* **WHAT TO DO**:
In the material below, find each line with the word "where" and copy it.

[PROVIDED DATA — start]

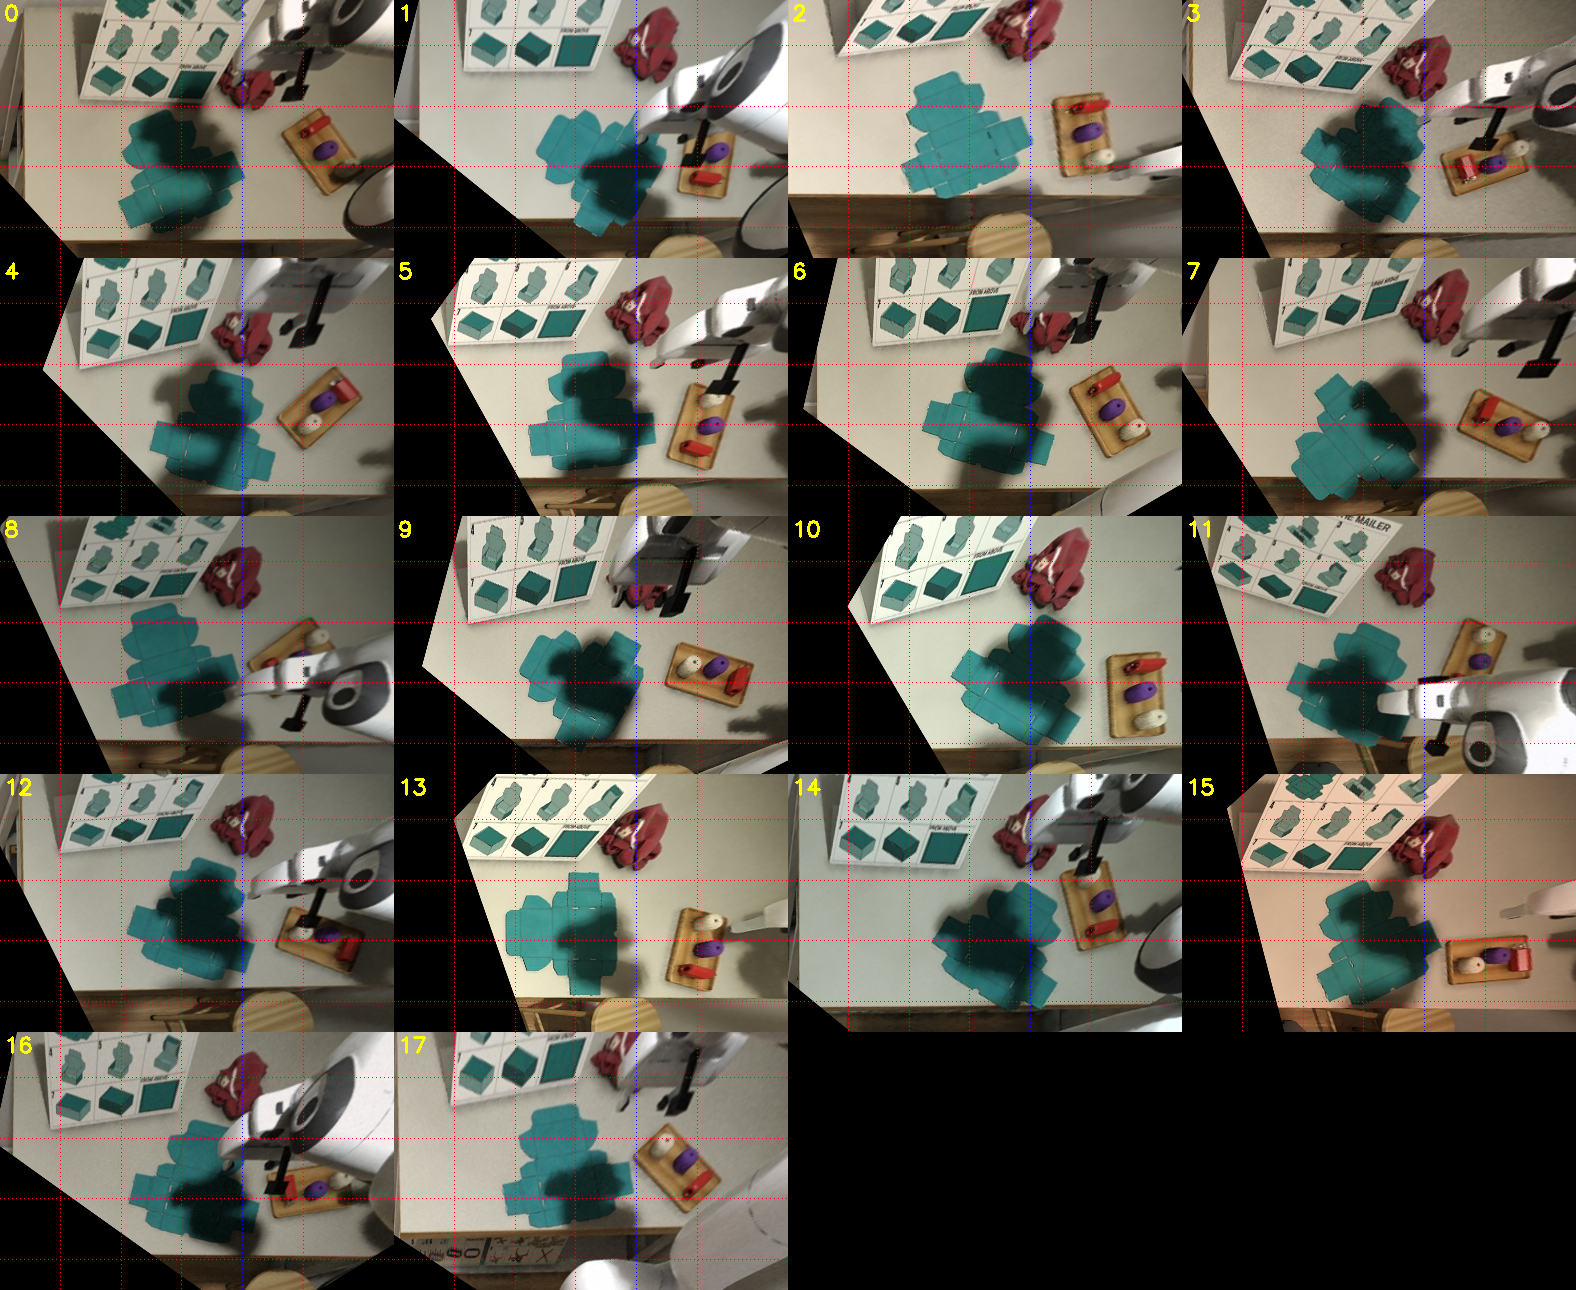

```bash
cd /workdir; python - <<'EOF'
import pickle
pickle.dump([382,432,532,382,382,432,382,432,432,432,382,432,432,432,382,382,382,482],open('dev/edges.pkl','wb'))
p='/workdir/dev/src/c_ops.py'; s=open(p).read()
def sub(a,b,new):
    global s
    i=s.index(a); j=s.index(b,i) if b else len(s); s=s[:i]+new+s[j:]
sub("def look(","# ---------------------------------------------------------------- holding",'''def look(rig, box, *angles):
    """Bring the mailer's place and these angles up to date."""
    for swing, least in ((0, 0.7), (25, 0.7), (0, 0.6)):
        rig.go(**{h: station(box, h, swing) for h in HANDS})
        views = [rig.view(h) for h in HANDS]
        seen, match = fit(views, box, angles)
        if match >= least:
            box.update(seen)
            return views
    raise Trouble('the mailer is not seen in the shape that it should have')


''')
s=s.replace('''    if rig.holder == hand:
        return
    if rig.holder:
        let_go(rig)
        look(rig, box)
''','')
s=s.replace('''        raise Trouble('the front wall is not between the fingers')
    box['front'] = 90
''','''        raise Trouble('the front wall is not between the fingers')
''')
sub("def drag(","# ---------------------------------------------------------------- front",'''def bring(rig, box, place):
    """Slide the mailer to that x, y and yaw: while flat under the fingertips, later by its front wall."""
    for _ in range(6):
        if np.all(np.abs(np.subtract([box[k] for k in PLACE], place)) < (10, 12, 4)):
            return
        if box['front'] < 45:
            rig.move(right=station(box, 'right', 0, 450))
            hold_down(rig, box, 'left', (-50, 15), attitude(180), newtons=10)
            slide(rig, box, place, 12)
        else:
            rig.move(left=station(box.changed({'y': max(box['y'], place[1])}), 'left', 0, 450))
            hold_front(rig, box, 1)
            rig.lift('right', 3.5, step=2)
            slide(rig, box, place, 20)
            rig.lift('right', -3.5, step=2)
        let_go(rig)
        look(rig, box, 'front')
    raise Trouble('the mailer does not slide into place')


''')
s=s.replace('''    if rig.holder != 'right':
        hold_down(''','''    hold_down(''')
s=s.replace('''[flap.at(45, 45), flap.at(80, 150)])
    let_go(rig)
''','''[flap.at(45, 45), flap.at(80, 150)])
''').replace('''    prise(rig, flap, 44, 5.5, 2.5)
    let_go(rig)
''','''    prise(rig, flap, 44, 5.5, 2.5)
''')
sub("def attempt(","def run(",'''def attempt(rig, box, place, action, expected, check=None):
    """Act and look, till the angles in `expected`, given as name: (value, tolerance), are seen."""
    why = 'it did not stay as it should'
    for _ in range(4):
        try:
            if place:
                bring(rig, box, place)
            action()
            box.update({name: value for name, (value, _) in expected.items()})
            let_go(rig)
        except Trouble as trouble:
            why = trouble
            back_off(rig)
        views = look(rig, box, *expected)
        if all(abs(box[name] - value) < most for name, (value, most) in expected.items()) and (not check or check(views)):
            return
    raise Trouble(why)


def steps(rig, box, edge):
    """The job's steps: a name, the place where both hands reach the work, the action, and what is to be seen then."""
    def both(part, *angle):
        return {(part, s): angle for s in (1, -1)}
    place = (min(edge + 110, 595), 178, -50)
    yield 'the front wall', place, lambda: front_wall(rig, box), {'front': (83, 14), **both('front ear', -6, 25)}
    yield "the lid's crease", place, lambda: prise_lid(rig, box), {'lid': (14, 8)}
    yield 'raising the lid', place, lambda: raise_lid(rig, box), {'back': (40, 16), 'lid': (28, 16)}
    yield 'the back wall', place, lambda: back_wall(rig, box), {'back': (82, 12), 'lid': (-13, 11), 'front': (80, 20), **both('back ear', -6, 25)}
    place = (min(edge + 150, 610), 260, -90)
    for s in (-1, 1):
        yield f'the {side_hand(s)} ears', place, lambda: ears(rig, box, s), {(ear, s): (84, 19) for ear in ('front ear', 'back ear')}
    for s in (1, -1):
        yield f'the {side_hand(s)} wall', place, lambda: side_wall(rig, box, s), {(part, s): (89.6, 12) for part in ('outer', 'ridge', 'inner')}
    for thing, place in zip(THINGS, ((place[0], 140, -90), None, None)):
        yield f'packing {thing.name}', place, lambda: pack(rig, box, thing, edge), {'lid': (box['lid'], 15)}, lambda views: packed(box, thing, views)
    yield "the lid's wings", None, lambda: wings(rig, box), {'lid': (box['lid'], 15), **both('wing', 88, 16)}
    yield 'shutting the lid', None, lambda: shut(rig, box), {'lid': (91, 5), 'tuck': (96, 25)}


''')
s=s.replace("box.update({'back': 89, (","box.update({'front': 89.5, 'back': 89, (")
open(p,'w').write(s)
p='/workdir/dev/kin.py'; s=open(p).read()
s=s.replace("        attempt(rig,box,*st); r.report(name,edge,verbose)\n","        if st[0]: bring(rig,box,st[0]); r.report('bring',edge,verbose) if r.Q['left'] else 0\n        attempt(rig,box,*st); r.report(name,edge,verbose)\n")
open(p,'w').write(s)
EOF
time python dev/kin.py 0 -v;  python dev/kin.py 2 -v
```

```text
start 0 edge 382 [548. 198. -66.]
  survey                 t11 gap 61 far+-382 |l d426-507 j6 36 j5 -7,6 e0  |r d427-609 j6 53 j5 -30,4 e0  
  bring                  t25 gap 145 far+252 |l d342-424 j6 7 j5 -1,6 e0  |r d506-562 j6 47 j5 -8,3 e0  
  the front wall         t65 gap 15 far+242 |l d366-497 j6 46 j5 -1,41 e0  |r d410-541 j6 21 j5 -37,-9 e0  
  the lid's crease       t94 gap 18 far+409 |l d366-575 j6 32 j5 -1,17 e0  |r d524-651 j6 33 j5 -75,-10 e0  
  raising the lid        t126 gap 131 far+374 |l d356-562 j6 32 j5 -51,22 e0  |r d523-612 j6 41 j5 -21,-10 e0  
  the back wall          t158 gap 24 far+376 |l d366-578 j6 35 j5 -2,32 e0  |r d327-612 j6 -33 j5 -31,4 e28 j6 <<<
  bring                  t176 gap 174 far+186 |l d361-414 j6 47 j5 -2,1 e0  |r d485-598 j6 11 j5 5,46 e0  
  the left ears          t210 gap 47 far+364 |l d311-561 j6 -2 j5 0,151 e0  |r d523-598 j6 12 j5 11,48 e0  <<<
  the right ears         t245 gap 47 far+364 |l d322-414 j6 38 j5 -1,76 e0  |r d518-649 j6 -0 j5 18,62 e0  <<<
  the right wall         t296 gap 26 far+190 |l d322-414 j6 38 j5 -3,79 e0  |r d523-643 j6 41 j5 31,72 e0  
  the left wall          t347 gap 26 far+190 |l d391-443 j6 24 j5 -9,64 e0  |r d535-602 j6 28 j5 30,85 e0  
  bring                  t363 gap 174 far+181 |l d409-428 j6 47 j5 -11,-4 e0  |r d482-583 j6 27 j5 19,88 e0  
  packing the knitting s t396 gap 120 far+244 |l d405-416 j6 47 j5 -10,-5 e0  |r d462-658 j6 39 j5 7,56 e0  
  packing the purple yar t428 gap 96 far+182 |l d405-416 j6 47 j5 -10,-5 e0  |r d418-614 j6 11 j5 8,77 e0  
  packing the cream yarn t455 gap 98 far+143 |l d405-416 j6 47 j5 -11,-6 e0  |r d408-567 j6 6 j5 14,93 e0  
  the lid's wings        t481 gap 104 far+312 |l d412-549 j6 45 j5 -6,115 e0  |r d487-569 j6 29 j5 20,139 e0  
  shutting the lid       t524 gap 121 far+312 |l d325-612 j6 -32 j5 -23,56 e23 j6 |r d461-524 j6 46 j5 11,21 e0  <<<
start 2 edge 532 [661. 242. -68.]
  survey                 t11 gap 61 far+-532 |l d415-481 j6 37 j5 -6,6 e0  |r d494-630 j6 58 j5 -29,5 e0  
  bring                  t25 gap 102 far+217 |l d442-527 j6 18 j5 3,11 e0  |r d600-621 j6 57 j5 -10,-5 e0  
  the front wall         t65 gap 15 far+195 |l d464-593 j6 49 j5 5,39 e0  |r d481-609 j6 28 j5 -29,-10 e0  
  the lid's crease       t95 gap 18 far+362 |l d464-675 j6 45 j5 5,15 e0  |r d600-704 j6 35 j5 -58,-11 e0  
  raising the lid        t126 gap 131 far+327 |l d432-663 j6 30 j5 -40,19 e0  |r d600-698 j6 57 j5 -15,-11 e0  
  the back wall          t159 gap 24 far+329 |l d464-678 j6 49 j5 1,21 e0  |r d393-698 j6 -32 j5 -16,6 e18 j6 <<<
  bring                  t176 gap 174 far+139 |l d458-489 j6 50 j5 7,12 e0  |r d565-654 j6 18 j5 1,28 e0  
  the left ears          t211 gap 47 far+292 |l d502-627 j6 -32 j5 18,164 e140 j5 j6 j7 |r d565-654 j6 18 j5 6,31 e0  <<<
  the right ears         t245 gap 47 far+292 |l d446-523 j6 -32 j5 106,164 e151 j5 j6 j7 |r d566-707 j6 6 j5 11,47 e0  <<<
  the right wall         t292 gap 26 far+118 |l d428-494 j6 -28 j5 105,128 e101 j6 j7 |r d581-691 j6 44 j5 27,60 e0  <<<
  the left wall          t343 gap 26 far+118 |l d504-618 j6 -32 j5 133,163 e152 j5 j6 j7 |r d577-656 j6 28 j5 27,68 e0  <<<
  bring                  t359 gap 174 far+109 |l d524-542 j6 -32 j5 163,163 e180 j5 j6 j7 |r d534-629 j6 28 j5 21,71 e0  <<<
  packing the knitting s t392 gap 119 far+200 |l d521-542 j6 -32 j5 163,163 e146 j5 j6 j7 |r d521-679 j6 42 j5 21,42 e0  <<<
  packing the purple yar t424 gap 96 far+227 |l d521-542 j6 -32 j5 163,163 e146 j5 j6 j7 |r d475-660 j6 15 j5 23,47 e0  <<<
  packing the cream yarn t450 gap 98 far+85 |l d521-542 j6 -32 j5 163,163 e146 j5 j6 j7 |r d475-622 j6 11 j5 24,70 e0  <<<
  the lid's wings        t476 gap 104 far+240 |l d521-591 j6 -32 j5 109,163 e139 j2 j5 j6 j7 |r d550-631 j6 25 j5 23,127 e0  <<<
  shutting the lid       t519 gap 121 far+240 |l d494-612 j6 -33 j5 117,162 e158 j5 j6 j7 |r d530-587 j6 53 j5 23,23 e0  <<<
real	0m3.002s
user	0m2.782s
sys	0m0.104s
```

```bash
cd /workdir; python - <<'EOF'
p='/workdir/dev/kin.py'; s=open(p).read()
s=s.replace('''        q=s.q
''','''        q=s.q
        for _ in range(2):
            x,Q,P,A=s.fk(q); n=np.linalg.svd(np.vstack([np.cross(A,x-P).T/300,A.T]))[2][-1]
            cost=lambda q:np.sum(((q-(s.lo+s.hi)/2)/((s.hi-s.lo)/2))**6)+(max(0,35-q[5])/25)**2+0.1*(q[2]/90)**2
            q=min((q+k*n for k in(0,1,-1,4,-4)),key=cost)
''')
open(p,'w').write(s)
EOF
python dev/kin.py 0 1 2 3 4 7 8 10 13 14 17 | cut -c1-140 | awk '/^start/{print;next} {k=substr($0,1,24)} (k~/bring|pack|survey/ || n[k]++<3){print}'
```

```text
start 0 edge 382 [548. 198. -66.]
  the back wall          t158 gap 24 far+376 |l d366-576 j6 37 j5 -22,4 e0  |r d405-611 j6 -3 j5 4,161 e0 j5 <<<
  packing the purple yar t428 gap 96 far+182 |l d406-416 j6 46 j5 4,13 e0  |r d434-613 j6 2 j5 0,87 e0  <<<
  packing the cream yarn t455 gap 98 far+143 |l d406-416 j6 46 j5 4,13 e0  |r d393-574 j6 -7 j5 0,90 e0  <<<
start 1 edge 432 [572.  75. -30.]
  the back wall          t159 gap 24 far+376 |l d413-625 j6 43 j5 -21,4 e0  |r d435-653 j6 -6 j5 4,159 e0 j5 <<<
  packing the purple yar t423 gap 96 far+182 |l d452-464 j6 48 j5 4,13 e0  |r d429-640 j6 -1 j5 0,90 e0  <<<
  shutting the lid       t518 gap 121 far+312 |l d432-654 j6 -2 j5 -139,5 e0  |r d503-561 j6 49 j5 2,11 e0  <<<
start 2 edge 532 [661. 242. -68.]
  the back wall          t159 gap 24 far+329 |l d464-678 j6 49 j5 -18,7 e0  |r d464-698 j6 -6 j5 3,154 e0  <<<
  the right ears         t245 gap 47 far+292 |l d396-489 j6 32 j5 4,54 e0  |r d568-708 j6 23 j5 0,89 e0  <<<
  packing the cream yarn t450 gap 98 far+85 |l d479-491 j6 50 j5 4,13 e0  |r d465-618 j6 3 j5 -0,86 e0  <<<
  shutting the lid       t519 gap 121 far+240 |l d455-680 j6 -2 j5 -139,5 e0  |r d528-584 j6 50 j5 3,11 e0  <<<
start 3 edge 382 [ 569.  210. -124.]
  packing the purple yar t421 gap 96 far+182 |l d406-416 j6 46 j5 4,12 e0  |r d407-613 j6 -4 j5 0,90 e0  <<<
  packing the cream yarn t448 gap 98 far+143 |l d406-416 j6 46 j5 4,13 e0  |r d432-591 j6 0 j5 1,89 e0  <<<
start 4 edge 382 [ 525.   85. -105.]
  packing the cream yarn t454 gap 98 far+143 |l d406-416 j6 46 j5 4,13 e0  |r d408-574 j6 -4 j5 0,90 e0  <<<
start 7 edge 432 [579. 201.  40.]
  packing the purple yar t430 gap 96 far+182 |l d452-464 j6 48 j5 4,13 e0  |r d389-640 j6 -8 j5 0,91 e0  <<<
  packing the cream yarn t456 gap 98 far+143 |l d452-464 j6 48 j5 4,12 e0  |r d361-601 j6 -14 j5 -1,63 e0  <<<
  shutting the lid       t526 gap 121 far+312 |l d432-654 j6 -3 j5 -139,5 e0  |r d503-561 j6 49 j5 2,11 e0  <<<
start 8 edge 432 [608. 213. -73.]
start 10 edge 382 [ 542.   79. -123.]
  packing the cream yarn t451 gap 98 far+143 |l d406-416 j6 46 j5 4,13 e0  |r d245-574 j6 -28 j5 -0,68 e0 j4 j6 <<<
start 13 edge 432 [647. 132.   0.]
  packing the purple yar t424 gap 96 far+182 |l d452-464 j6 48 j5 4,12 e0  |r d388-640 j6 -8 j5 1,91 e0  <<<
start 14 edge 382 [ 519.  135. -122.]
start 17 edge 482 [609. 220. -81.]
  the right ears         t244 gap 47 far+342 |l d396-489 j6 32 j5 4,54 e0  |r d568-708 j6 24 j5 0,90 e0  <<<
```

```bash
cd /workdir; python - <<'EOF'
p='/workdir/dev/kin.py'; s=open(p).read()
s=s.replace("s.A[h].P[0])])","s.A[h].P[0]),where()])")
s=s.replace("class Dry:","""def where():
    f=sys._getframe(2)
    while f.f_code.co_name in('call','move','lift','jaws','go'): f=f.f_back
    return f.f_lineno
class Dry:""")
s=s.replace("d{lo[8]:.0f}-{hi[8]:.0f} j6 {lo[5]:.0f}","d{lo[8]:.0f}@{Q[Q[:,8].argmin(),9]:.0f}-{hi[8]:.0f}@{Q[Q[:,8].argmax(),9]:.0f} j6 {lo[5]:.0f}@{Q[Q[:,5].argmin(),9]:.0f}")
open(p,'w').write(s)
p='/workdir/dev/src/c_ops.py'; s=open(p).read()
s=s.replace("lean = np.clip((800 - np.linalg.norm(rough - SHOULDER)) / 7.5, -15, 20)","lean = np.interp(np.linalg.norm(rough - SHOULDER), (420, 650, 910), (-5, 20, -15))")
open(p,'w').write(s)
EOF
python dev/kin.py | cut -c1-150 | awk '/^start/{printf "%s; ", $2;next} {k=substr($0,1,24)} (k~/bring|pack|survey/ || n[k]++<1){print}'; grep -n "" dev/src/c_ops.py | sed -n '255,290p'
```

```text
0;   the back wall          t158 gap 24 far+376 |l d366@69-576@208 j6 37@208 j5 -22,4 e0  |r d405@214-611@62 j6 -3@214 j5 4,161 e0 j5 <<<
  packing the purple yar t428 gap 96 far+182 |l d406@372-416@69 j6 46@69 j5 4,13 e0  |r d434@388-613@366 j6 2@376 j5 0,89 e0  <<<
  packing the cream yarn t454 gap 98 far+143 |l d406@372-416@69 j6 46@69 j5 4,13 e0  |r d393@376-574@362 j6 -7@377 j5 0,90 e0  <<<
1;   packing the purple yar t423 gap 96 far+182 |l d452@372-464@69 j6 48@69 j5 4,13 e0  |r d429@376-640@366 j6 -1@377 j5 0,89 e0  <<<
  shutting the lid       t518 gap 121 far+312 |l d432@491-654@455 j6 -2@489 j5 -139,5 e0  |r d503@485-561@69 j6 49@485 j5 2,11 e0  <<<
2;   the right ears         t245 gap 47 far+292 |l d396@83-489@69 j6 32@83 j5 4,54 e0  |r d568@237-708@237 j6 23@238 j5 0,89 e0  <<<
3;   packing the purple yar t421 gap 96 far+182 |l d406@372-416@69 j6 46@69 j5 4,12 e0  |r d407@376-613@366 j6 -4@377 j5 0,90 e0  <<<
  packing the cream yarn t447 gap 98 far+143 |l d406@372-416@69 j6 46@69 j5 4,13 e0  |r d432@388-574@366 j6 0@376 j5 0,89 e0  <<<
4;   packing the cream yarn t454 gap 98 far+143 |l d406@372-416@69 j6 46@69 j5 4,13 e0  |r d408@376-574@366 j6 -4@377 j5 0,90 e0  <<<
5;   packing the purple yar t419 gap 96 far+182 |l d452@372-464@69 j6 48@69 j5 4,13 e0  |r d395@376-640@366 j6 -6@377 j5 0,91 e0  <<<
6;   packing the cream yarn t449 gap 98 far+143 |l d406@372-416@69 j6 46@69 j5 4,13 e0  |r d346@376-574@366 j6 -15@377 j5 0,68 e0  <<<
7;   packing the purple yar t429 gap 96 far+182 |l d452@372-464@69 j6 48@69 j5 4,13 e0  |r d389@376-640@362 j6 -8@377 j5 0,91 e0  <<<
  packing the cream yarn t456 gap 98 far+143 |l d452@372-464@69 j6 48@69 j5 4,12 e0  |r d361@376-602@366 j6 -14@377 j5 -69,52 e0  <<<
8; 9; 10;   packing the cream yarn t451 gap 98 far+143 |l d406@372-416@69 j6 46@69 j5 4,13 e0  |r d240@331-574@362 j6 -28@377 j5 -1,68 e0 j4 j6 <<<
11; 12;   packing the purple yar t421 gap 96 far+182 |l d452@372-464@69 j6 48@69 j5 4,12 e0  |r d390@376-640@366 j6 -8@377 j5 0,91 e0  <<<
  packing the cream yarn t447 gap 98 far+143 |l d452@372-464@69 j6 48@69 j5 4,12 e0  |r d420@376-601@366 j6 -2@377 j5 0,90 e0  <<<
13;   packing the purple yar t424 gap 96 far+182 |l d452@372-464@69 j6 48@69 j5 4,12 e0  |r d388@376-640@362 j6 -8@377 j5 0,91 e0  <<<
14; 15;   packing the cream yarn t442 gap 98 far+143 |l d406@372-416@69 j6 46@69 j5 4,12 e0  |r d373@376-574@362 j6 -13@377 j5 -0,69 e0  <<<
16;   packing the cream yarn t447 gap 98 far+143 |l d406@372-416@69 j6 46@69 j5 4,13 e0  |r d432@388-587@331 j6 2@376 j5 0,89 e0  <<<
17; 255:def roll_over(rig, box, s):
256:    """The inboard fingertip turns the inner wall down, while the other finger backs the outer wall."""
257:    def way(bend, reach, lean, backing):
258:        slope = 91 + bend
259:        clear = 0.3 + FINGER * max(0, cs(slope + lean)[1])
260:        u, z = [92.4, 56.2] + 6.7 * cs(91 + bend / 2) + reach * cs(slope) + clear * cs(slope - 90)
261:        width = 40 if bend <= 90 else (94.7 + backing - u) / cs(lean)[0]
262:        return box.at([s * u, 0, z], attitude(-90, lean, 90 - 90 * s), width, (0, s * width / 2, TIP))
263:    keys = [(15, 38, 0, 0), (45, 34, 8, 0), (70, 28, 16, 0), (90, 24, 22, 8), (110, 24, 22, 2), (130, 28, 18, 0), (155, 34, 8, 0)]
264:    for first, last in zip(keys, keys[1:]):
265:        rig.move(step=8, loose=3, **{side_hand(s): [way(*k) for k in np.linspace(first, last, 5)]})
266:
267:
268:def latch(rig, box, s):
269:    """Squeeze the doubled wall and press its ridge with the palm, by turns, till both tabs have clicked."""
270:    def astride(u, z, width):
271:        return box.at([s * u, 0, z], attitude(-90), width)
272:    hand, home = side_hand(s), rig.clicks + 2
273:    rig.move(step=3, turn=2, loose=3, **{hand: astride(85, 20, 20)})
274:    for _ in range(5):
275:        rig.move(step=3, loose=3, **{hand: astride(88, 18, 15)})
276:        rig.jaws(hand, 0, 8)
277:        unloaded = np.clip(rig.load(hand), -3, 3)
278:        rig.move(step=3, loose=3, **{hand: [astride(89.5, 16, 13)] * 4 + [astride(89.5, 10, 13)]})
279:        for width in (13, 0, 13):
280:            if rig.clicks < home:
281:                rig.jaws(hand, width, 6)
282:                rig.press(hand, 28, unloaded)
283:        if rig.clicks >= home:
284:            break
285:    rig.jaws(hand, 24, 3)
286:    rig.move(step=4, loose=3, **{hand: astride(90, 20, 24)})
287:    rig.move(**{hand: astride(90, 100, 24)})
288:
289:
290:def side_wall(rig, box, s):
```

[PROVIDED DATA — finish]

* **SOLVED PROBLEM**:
    """The job's steps: a name, the place where both hands reach the work, the action, and what is to be seen then."""
s=s.replace("s.A[h].P[0])])","s.A[h].P[0]),where()])")
s=s.replace("class Dry:","""def where():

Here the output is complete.